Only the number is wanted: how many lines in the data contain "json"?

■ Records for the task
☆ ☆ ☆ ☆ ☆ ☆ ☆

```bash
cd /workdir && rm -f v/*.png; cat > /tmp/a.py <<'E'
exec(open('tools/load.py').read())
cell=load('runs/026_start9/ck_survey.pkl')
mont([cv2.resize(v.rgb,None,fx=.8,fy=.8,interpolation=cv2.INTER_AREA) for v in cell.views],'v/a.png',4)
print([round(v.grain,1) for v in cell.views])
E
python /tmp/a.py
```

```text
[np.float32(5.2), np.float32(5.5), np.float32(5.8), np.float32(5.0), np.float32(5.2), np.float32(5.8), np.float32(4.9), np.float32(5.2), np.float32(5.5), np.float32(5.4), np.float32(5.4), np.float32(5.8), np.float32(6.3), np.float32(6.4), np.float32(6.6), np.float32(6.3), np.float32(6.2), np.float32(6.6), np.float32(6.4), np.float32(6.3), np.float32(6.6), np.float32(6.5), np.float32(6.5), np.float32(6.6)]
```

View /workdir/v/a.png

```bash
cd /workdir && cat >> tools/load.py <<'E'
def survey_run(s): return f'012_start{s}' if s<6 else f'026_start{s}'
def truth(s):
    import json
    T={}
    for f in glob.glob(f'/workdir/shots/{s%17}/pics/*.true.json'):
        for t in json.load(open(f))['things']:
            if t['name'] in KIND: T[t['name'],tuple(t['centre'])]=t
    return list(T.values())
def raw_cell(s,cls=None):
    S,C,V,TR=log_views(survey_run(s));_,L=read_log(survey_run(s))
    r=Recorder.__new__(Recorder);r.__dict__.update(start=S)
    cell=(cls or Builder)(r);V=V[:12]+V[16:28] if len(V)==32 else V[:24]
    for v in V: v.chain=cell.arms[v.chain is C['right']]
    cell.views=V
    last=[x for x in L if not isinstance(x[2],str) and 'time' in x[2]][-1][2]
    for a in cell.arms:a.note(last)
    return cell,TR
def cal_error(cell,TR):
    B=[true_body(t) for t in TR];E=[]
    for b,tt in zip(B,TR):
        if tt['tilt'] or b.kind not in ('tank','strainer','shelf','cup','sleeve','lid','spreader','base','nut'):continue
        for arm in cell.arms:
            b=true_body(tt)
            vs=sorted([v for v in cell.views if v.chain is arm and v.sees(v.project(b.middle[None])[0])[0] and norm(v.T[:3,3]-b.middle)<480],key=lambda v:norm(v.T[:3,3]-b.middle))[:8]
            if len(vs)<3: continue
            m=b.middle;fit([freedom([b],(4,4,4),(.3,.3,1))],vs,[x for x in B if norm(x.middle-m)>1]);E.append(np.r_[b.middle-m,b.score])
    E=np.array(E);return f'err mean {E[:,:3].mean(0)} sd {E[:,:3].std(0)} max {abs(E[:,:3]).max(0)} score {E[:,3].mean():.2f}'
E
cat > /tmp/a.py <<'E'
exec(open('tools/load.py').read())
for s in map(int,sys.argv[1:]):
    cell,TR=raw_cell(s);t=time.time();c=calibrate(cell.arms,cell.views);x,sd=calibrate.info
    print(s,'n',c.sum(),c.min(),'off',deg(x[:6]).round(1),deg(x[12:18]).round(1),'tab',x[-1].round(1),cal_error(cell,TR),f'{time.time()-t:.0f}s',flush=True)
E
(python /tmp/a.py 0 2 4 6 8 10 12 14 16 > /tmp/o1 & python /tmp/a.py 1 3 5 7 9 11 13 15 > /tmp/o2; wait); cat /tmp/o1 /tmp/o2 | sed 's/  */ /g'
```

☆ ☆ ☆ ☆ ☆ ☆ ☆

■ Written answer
3